На островах Жемчужин Боб отыскал своих прежних друзей, радушно встретивших его теперь, как и тогда, в первый его приезд на эти острова. Он привез им кое-какие пустые для европейца, но очень ценные для дикарей подарки, благодаря которым оказалось нетрудным убедить этих островитян перевезти всю маленькую общину со всем ее имуществом включительно на острова Бэтто, того самого предводителя островитян, с которым Боб когда-то побратался и где оставил свой пинас. Острова эти находились на расстоянии приблизительно трехсот миль от островов Жемчужин. Но наши путешественники, равно как и их скот и кладь, были доставлены туда благополучно на «катамаранах» — нечто вроде громаднейших плотов, очень употребительных в этих морях.

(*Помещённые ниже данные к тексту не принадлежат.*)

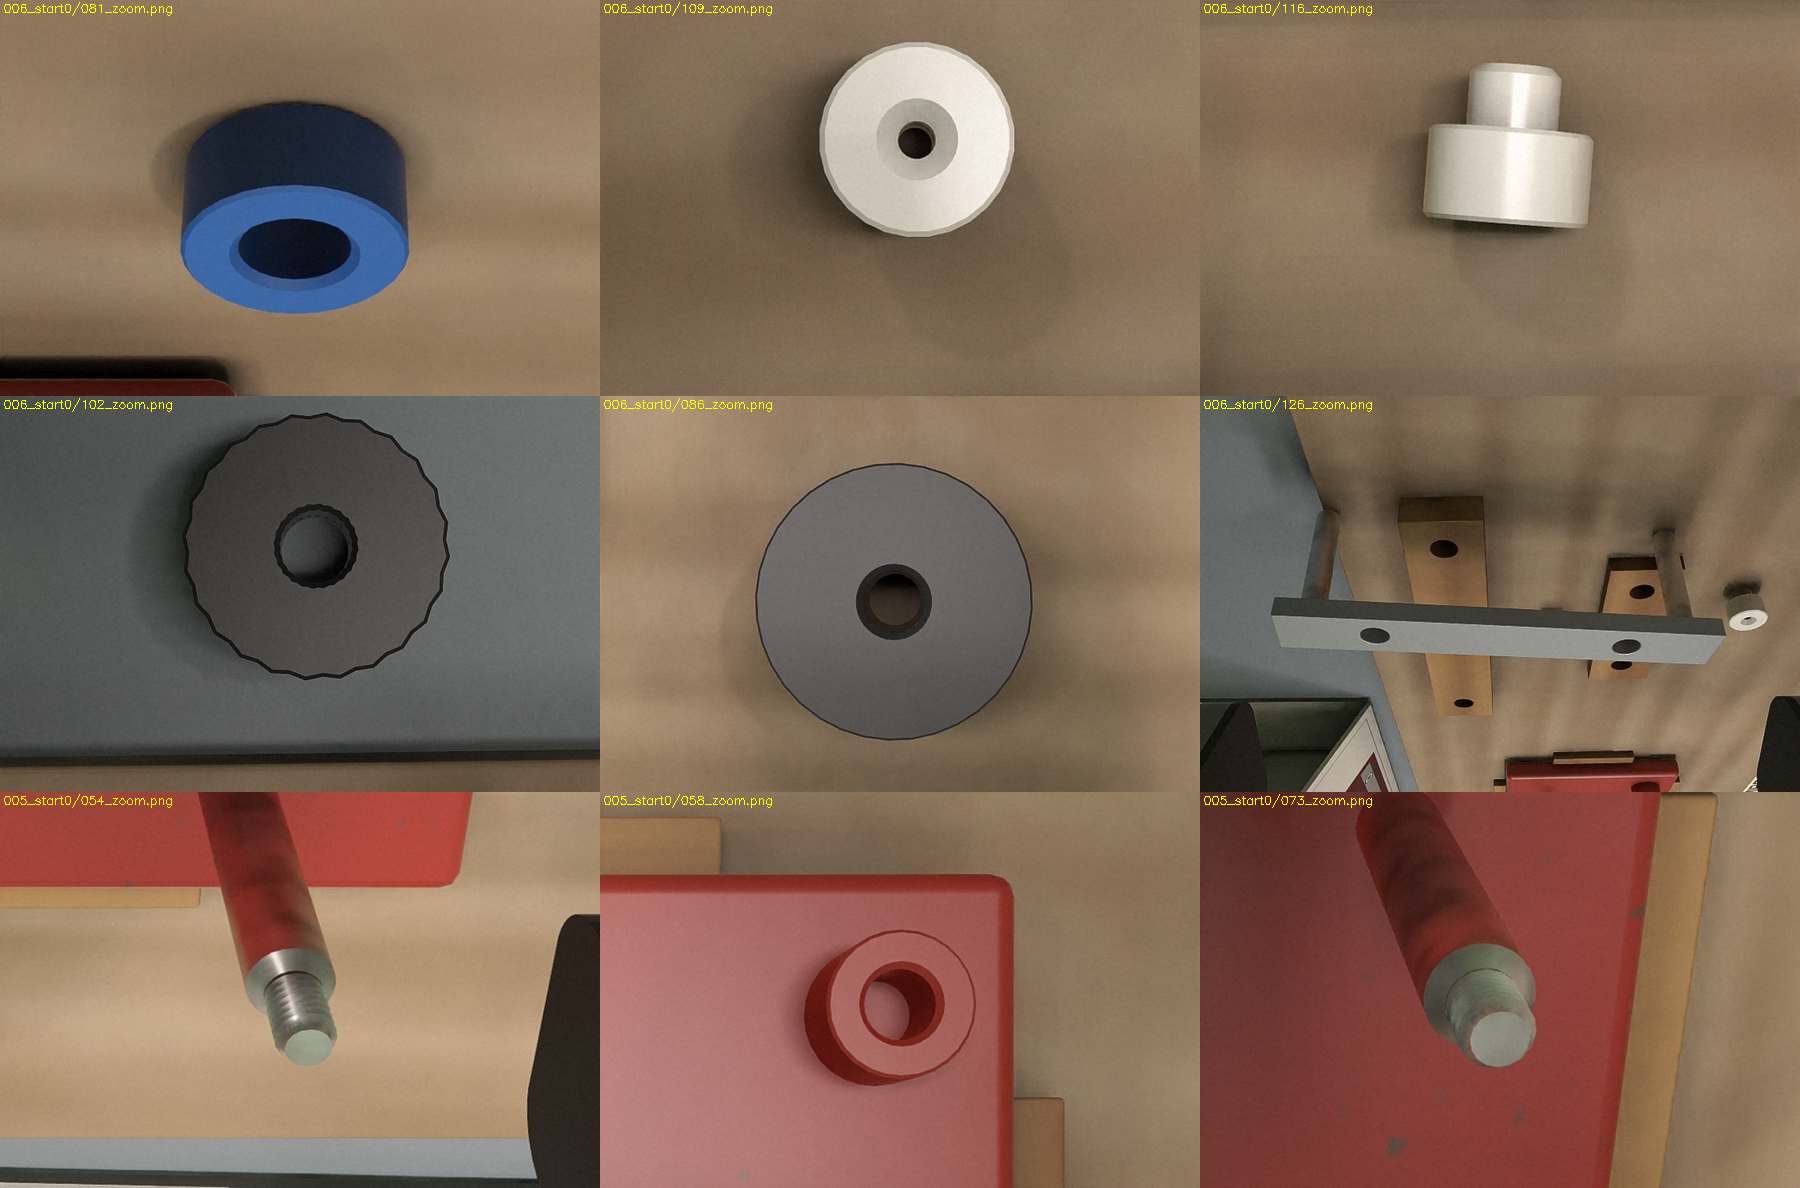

На островах Бэтто Боб нашел своего «Нэшамони» совершенно в том же виде, как он оставил его, потому что он в качестве священного предмета оставался для всех жителей этих островов неприкосновенным. Благородный вождь их Урууни получил в подарок от Боба ружье и несколько патронов — а лучше этого подарка для него не могло быть ничего. Огнестрельное оружие у дикарей считается высшим из благ жизни; оно заменяло счастливому Урууни постоянную боевую армию; благодаря этому ружью давнишняя распря его с предводителем другого племени островитян благополучно разрешилась в его пользу. Здесь Боб без труда уговорил жителей доставить его со всеми его товарищами, животными и пожитками на остров Ранкокус.

Боб и Хитон сочли более благоразумным и осторожным окончательно распроститься здесь со своими темнокожими друзьями и отпустить их с миром по домам. Так как нельзя было сказать, насколько можно положиться на дружественное расположение островитян, то они и сочли за лучшее не показывать им дорогу к Рифу.